My mom has dementia and she will call me off and on while she's in a state of confusion. Mostly stating she's in a different place. I'm at a crossroads, because if I take the call and try to explain she's mad. If I don't take the call, she continues to call and leave lengthy messages. I feel like I'm damned if I do and damend if I don't. I mostly just let her leave a message, and I don't call back unless I fell there's a problem. Then I'll call the ALF and let them know. I feel guilty when I don't, but it seems so pointless.
Notwellmyself....I can relate to the messages your co-worker was receiving. I've had some very ugly ones myself. Of course I know it's not really her, but it still upsets me.

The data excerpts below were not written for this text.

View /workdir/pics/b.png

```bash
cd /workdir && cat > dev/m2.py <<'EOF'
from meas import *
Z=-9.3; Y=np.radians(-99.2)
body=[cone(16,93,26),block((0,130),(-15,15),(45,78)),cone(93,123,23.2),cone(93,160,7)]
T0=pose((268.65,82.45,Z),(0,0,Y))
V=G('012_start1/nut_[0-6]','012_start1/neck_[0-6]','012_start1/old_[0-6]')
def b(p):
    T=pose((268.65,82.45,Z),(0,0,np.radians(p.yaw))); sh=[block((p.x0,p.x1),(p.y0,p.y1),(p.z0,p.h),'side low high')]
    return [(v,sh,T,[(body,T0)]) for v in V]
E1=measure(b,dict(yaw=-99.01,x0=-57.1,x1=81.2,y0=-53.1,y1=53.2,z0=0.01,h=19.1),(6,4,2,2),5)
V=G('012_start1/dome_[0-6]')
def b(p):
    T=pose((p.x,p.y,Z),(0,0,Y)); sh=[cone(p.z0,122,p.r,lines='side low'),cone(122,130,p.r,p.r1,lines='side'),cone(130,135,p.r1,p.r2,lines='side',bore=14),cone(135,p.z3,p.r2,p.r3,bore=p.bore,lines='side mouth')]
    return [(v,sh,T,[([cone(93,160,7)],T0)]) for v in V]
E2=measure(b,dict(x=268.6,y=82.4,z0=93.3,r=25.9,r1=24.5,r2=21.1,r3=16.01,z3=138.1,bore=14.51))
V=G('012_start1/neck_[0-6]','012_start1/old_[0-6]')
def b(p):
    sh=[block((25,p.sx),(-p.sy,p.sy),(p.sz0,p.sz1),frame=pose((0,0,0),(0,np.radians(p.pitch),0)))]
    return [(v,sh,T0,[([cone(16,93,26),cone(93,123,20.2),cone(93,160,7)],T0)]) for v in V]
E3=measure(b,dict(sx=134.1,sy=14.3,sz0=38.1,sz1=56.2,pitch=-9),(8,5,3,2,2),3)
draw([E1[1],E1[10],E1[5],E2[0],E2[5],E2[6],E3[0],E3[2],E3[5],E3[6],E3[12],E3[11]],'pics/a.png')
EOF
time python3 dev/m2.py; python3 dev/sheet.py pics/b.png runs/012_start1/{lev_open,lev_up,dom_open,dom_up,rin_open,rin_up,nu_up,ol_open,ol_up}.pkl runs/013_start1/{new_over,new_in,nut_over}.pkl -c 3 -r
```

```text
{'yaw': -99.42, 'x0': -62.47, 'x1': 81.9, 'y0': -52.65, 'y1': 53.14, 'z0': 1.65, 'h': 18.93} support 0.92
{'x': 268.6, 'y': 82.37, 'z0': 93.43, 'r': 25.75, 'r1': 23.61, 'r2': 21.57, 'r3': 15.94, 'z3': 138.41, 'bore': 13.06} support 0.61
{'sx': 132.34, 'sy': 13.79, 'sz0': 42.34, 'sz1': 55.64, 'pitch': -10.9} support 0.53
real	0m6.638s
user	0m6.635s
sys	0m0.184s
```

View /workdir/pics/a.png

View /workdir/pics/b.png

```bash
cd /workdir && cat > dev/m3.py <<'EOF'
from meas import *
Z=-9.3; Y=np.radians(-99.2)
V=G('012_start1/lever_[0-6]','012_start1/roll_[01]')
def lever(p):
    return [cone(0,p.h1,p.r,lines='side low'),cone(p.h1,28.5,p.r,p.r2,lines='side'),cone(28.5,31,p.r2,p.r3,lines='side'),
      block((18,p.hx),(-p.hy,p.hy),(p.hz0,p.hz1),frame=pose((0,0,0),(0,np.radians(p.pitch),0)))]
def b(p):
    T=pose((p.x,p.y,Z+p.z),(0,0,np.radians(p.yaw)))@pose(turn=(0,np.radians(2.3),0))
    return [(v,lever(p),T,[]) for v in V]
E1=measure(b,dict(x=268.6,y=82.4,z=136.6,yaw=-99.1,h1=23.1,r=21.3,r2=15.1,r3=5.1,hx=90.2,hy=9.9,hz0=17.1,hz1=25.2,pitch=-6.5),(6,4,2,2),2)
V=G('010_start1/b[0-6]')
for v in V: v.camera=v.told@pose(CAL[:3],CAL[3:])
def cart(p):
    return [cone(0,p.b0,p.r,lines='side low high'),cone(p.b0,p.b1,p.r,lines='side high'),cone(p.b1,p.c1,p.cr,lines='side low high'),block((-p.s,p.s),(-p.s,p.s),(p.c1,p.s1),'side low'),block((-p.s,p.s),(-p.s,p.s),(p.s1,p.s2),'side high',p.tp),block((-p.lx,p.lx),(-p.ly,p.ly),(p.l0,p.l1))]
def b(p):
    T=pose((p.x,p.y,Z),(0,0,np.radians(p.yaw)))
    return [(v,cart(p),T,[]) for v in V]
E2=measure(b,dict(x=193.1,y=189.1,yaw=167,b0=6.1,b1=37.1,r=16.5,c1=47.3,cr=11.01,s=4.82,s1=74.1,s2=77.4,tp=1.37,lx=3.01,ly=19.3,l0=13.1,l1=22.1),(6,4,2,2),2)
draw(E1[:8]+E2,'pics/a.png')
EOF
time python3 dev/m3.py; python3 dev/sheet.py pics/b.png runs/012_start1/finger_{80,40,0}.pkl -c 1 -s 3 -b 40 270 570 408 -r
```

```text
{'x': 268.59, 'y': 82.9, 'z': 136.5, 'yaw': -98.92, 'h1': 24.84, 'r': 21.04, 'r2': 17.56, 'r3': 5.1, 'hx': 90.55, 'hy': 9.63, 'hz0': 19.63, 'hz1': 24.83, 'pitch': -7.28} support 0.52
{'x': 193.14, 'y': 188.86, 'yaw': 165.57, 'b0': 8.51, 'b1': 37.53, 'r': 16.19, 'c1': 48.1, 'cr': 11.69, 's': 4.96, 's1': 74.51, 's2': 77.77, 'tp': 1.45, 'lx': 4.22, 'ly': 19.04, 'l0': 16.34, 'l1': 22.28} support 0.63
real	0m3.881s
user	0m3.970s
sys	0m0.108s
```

She does watch TV most of the day. They have activities at the ALF, but she's not interested in joining in. She seems to get something on her mind, blows it all out of perportion, and obsesses over it all day long.
I'm glad to hear maybe I'm doing all I can do. I used to take the calls, but they never ended well, so I decided in order to keep my sanity (what's left) maybe I shouldn't talk to her during those times.
Thanks for your responses.
Good Luck.
Do you call her at regular times? If you call her everyday at 10 am and 4 pm and keep the call short and upbeat that MIGHT reduce the number of calls and perhaps reduce your guilt feelings.
Good luck!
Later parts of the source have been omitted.